Strategy 4: Oral Assessment as an Option

Written assessments measure decoding as much as content knowledge for students with dyslexia. If the goal of the assessment is to measure what a student knows about the Civil War, a poorly-spelled written response may not be a valid measure of that knowledge.

Offering oral assessment options — recorded responses, one-on-one questioning, dictated answers — allows you to assess what you actually intend to assess. If written expression is the skill being assessed, that's different. But if it isn't, the writing requirement may be measuring the disability rather than the learning.

Strategy 5: Seating and Environment Considerations

Students with dyslexia often have to work harder than their peers to extract meaning from print, which is cognitively taxing. Environmental support matters:

  • Seat them where they can easily hear read-alouds and instructions
  • Provide printed directions rather than only verbal ones (they can reference print at their own pace)
  • Avoid timed reading tasks when the goal isn't fluency measurement
  • Give extra time on reading-heavy tasks as a standard accommodation, not a last-minute addition

What Doesn't Help

A few things teachers commonly try that have weak or no evidence behind them:

  • Colored overlays and tinted lenses (dyslexia is not a vision problem — these don't address the underlying phonological deficit)
  • Simply reading more without explicit instruction (fluency matters, but volume reading alone doesn't remediate the phonological processing deficit)
  • Waiting — early identification and support leads to better outcomes than "wait and see"
LessonDraft can help you create lesson plans that build in structured literacy supports and differentiated access without requiring separate materials for every student.

The Identification Question

If you have a student who is struggling with reading in ways that look consistent with dyslexia — poor phonological awareness, slow and effortful decoding, difficulty with spelling despite instruction — document what you're observing and bring it to your school's intervention team or special education coordinator. Formal identification opens the door to intervention services and legal accommodations.

Teachers are often the first to notice. Your observation matters.

Your Next Step

Pick one student you suspect may have dyslexia or reading difficulties and try one of these strategies this week: offer a text-to-speech option, teach the spelling patterns of three new vocabulary words explicitly, or assess content knowledge orally instead of in writing. Notice what you learn about what they actually know.

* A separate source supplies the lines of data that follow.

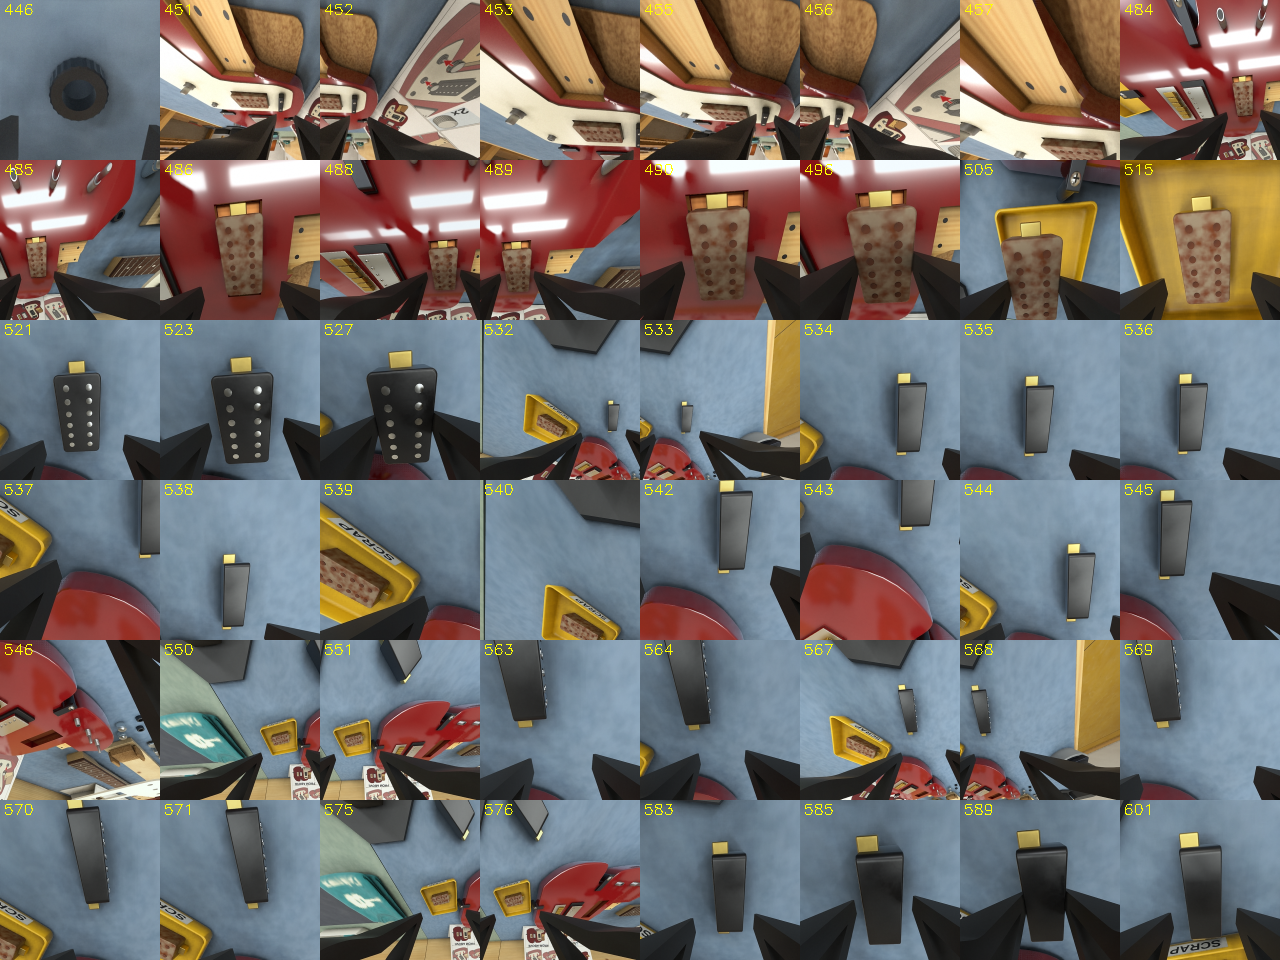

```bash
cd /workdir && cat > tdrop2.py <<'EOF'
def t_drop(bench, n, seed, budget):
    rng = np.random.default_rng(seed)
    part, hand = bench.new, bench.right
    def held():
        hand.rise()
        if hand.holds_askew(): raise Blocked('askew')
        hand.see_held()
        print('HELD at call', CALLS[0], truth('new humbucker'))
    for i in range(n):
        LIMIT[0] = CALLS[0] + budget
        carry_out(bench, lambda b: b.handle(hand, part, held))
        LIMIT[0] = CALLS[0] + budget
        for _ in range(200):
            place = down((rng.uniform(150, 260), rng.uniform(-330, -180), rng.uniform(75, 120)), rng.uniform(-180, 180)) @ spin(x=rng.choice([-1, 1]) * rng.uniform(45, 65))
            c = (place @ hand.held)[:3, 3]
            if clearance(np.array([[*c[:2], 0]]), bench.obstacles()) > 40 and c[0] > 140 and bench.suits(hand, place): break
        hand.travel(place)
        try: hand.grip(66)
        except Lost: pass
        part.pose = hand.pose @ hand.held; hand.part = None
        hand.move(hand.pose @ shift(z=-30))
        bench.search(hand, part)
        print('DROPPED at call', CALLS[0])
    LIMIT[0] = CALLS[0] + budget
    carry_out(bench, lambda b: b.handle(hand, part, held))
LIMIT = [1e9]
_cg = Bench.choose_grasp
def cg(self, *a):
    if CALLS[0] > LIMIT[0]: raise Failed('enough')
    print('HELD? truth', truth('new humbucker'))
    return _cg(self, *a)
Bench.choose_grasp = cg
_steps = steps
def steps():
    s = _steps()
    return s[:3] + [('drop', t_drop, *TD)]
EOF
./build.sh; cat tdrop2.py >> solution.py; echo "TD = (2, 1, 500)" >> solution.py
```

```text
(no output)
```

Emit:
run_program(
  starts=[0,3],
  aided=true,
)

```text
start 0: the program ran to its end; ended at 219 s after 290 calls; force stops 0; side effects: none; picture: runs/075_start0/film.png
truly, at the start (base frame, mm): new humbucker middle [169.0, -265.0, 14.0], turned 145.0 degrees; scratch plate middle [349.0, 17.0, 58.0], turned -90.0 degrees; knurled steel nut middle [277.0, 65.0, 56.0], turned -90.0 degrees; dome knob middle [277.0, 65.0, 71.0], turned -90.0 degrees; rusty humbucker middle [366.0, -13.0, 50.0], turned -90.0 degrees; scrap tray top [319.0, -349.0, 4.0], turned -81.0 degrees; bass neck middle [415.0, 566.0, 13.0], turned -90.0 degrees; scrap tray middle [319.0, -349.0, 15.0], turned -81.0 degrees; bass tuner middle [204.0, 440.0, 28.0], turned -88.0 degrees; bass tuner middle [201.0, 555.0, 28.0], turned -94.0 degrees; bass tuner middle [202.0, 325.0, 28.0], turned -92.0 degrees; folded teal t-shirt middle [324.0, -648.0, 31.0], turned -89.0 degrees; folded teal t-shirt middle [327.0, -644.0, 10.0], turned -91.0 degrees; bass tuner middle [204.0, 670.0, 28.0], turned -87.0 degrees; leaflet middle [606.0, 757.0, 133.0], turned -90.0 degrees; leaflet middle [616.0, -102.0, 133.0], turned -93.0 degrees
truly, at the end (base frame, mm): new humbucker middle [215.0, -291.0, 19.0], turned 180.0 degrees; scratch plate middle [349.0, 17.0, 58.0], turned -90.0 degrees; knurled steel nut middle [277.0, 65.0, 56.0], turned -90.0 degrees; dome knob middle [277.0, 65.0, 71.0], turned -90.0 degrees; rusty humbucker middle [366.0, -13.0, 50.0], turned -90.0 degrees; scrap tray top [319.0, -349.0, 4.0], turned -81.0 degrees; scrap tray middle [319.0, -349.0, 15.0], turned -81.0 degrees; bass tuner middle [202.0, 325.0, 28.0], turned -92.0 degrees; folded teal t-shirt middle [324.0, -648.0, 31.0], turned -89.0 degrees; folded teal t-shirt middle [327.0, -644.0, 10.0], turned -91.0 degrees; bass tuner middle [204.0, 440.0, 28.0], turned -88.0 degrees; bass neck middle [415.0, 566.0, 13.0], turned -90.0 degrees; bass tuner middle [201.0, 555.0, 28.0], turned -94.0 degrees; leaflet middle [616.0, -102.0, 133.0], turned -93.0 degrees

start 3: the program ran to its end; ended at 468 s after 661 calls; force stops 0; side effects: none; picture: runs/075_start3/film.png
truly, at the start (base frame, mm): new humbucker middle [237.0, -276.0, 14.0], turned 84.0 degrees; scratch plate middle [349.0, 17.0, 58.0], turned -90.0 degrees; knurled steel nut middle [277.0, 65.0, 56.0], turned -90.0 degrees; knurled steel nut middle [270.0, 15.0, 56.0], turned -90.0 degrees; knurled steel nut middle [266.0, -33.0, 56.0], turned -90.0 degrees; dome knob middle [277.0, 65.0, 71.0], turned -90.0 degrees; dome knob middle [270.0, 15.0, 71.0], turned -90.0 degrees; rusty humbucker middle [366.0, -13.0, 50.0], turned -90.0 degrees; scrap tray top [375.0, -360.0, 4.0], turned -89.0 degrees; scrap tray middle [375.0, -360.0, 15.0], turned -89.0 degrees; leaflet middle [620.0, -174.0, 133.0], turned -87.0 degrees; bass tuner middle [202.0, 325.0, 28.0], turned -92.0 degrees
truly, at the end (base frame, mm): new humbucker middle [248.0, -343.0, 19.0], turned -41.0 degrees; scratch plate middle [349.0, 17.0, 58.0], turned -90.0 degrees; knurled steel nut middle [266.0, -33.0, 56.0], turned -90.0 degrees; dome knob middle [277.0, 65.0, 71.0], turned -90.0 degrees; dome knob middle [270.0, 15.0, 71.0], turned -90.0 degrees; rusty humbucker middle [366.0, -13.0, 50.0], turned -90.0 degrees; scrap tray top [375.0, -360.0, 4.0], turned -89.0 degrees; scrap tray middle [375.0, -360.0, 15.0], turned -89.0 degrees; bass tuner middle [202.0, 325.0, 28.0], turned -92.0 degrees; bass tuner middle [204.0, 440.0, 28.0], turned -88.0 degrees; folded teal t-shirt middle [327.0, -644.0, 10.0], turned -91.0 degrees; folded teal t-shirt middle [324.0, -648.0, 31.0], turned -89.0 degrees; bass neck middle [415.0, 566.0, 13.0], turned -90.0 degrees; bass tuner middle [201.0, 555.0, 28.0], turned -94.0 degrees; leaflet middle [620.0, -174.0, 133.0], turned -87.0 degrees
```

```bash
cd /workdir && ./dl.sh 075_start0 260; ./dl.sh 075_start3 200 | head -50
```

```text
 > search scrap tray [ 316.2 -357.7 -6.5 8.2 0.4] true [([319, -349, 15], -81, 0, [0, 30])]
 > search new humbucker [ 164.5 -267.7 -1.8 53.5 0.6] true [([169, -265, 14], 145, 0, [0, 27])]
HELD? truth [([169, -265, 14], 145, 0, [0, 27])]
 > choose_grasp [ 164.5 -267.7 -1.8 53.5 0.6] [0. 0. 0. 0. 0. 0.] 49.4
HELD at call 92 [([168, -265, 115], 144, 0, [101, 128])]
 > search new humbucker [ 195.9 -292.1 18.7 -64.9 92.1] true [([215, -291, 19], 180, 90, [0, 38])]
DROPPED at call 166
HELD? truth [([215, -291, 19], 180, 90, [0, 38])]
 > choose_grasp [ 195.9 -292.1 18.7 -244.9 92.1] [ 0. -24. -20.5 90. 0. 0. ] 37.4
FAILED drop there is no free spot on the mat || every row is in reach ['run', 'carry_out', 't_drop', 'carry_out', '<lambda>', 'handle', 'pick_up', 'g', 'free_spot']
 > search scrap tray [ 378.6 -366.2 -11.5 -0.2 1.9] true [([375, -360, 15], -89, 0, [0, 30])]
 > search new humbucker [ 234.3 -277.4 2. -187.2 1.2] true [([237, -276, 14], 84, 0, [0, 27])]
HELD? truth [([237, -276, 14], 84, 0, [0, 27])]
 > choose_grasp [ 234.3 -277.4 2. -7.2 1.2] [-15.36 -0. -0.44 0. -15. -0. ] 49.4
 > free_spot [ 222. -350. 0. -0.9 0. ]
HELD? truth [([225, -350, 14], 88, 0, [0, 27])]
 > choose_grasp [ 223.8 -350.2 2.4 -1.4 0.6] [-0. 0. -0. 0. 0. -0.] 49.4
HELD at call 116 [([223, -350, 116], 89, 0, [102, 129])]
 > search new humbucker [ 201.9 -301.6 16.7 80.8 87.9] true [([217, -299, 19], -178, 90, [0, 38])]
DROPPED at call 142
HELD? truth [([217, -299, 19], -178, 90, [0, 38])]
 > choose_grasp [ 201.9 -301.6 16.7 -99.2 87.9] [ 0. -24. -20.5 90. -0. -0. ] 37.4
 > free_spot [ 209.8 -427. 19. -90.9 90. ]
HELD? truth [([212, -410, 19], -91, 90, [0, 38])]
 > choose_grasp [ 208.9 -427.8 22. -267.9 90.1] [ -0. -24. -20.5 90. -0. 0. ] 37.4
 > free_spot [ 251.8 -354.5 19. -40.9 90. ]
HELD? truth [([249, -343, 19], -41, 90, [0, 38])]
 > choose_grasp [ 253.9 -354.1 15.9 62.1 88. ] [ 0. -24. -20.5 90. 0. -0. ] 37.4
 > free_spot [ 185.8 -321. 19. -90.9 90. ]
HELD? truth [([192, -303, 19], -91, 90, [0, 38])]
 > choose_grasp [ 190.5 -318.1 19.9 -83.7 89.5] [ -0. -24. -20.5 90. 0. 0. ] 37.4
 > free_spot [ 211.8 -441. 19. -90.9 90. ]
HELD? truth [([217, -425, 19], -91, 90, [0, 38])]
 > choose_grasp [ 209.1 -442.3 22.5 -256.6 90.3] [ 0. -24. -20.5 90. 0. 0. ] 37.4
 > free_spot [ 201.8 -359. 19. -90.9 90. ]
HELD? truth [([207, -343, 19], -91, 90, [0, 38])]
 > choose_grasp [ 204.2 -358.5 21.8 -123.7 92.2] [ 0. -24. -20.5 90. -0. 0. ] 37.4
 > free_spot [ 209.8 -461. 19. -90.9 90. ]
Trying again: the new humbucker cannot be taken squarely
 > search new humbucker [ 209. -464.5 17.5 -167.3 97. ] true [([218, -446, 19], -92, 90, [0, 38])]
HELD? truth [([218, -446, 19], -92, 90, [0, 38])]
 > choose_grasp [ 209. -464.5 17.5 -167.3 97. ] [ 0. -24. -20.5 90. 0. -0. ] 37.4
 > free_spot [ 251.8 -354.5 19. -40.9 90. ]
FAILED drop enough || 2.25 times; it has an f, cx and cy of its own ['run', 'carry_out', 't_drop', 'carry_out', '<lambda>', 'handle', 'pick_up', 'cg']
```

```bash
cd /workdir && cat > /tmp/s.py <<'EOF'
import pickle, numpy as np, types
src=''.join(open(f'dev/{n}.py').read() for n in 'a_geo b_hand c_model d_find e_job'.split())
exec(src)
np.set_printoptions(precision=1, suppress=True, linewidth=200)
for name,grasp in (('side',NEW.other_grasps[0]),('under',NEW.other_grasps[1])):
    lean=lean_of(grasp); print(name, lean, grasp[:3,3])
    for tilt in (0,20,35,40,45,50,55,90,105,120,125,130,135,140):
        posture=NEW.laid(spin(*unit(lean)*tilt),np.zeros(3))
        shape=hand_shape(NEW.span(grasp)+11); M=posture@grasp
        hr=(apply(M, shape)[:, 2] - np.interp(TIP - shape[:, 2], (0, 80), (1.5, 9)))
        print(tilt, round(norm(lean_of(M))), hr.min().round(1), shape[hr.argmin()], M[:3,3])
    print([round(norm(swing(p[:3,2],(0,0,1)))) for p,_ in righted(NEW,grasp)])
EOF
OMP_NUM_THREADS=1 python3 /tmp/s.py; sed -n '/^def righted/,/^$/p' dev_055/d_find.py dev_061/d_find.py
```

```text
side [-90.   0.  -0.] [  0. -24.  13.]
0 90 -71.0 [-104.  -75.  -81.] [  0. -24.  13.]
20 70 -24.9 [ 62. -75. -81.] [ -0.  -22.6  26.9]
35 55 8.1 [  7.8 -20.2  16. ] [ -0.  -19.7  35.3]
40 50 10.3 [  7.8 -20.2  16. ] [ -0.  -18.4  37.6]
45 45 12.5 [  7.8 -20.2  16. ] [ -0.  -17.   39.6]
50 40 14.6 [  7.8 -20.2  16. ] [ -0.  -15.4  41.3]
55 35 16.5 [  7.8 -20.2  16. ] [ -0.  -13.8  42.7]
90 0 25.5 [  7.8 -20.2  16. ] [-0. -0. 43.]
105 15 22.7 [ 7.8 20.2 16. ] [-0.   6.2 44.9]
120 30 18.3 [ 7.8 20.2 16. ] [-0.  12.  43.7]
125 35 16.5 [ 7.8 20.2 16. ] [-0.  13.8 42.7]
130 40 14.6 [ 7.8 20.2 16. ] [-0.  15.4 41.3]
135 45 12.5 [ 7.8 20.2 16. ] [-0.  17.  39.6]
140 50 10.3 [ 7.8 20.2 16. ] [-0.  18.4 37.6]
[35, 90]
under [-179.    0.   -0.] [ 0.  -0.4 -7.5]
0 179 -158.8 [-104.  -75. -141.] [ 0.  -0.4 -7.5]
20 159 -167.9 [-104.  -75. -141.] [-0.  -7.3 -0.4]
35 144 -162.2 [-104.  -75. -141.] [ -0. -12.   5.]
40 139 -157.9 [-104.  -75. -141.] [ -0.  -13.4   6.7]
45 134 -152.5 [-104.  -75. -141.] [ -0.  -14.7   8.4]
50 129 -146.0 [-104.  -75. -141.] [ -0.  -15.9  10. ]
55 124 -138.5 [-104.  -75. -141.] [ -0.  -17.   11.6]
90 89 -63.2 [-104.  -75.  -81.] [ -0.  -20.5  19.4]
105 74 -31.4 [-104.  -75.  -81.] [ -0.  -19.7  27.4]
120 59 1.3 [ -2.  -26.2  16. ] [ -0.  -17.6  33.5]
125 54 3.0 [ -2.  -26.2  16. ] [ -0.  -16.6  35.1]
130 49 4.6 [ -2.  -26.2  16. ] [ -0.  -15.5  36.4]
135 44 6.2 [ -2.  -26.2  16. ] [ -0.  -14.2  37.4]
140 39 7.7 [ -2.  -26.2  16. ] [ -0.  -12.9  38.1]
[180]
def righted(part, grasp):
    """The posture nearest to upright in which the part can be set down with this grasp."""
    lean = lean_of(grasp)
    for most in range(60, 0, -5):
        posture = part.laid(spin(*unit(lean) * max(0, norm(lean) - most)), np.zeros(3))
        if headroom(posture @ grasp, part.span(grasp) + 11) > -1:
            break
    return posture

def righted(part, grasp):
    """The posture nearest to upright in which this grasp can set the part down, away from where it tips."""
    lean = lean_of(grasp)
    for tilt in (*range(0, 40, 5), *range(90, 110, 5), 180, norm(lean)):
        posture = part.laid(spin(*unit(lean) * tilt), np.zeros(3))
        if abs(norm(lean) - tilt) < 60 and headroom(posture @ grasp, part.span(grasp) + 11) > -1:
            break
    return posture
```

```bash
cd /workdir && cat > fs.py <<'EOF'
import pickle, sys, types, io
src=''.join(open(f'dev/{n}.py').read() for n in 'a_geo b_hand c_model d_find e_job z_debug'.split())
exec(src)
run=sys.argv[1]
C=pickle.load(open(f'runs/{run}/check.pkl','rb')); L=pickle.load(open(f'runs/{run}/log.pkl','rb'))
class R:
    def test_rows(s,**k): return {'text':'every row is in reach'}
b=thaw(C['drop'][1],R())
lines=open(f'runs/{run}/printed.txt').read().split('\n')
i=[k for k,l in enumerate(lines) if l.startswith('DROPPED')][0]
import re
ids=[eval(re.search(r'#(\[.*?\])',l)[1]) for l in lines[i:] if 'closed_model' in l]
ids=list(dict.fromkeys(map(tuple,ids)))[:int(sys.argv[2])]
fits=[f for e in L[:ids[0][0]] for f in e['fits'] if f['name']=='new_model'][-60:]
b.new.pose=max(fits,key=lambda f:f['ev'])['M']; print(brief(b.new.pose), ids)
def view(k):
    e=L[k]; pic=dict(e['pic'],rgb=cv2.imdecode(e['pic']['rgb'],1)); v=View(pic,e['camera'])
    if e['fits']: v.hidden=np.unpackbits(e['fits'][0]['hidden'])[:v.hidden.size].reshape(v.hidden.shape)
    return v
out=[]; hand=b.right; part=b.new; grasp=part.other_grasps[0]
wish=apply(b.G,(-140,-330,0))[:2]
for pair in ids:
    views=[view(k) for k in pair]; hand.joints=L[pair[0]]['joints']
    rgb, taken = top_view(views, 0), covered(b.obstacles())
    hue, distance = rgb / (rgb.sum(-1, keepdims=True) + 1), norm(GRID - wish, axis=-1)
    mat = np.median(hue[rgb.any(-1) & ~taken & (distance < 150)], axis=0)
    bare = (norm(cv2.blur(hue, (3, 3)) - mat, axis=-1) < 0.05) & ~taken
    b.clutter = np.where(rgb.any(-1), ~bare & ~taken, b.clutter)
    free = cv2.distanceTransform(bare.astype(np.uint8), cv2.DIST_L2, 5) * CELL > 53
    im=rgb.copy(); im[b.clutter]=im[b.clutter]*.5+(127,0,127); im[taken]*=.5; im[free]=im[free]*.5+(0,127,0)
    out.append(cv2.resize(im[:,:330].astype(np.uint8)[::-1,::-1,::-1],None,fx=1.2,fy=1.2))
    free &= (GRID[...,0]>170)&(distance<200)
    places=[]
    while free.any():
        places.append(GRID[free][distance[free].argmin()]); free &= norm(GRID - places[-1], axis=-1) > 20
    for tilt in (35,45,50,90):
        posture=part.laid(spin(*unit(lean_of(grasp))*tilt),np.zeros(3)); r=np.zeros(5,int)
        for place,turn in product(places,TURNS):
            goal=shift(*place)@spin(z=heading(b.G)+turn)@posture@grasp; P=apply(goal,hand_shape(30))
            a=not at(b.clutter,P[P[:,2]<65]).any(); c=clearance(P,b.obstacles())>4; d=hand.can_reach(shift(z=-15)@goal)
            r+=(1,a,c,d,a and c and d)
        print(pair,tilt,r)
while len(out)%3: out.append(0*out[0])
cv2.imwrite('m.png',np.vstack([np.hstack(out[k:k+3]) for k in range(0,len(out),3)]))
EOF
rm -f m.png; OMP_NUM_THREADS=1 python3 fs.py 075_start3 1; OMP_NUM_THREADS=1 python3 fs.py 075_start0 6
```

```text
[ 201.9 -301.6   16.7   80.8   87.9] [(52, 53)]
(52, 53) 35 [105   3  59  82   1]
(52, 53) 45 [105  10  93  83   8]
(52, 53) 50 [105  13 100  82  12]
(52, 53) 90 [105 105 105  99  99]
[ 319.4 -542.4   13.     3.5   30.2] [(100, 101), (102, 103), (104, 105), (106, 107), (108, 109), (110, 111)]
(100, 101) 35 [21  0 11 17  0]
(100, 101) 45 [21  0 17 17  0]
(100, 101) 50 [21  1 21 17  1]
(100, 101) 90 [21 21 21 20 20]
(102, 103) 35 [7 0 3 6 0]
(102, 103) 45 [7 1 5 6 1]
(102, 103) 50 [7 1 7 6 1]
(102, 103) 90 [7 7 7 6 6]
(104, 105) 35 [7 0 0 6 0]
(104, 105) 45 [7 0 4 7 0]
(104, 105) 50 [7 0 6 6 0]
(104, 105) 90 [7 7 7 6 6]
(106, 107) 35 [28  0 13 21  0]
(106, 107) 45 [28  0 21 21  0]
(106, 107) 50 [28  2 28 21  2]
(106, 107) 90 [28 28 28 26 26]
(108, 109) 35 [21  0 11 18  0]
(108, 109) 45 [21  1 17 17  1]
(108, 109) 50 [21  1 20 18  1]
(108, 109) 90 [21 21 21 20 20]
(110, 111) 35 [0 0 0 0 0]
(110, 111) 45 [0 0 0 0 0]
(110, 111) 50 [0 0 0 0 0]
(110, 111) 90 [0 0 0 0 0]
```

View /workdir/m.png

Frequently Asked Questions

How can I support a student with dyslexia without singling them out in front of the class?
Design accommodations that are available to all students, not just the student with dyslexia. If text-to-speech is available as an option for everyone, no one is singled out. If oral responses are offered as an alternative assessment format, the student with dyslexia uses it without stigma. Universal Design for Learning (UDL) principles are useful here: build in access options from the start rather than retrofitting them for specific students. Many accommodations that help students with dyslexia — clear instructions, multisensory vocabulary instruction, reduced print load — are beneficial for the whole class.
A student with dyslexia in my class has no formal IEP or 504. What can I do?
You can implement good instructional practices without waiting for a formal document. Use text-to-speech tools, reduce unnecessary print barriers, teach phonics and spelling explicitly, and offer oral options for content assessments. If you believe the student needs formal support, document your observations — specific reading behaviors, error patterns, the accommodations you've tried — and bring that to your school's student support team or intervention coordinator. Formal identification unlocks legal protections and specialized services, but it doesn't have to be the precondition for doing good teaching.
Is it harmful to tell a student they have dyslexia before they've been formally tested?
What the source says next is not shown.